When I’m writing I like to be home by myself and play
really loud music.
But with edits, I’ve found it useful
to get away from the study, the phone, and the urge to see if I have
any new e-mail. So it’s off to the café.
After I turned up three days in a row with 200 pages under my
arm, the waitress got curious enough to ask what I was doing.
“Editing,” I said. “I’m working on a novel.”
“Oh,” she said, not very enthusiastically. Some people get very
excited when they hear you write novels; others react like you
said you work in the tax office. “What kind?”
“Satire.”
“What’s that?”
“Um… a comedy with social comment.”
“Oh, okay,” she said. “So do you want another coffee?”
I did, but mainly I was impressed with myself for coming up
with such a good definition. It’s not often that I come up with
clever things like that. I usually need to go away and do
a few drafts first. That’s why I’m a writer and not a stand-up
comedian. But dammit, that’s a great definition.

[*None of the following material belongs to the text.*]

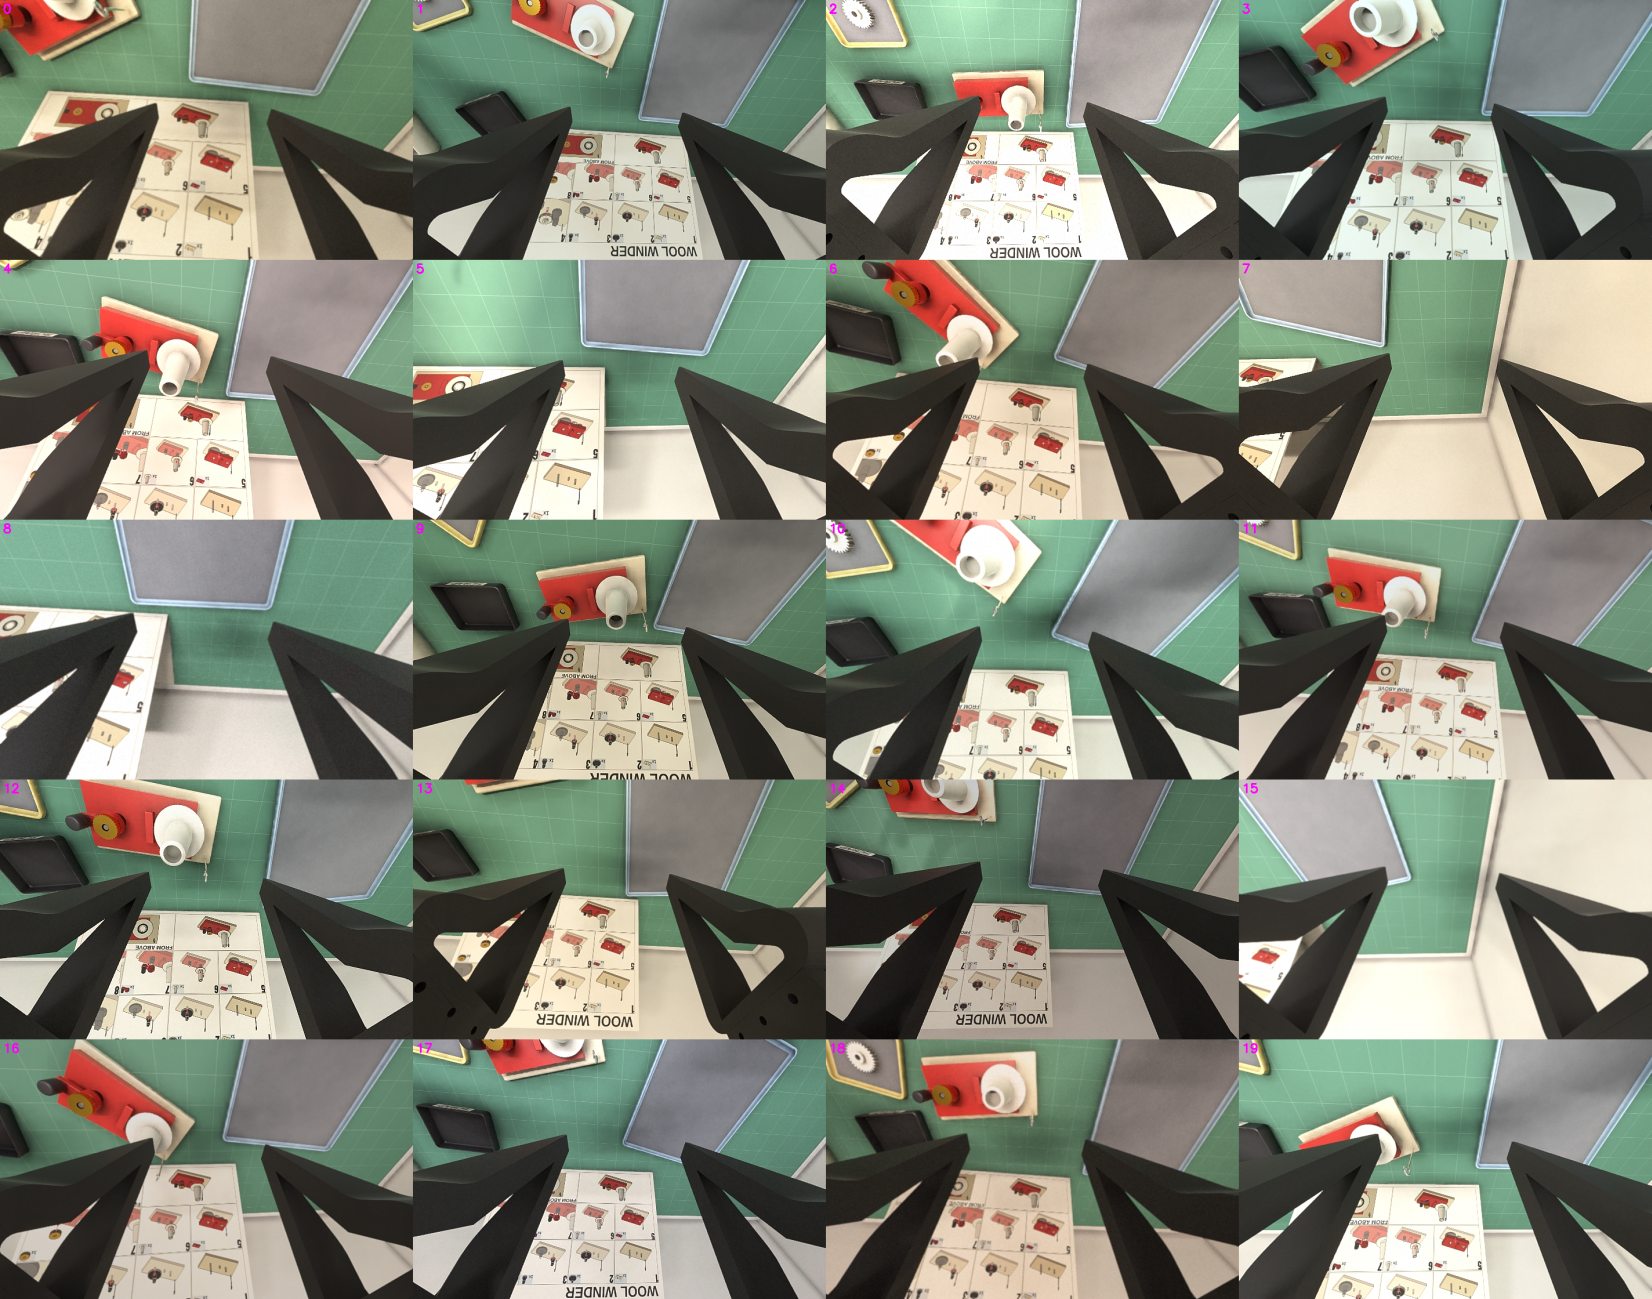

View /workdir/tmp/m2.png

That’s what satire should be.
Satire has a bad rep. When
Syrup was published, my agent warned me, “Don’t call it
satire. Say it’s a comedy. Nobody likes satire.” My editor
advised me against writing any more of it. And
for good reason: most satire is boring as all fuck. It tries
to sell you a moral first and tell you a story second; then,
if you’re lucky, it might get around to being funny. I don’t
want to read novels like that. I sure don’t want to write
novels like that. I want to write the good kind of satire,
the kind that has engrossing stories and characters you care
about and are scary and piss-funny both at once. These are out there,
too, but there aren’t piles of them.
So I often describe my novels as something other than satire.
But because authors are terrible at describing their
own books, I end up saying things like, “Well,
Syrup is a kind of comedy-romance-corporate-thriller… and
Jennifer Government’s more of a
science-fiction-comedy-action-thriller… or… something.”
It’d be a lot easier if I could say I write satire and know
that people weren’t thinking, “Oh, dull, unfunny, pretentious crap.”
Maybe if I use my new definition a lot, that’ll help. Maybe
I can change people’s minds one waitress at a time.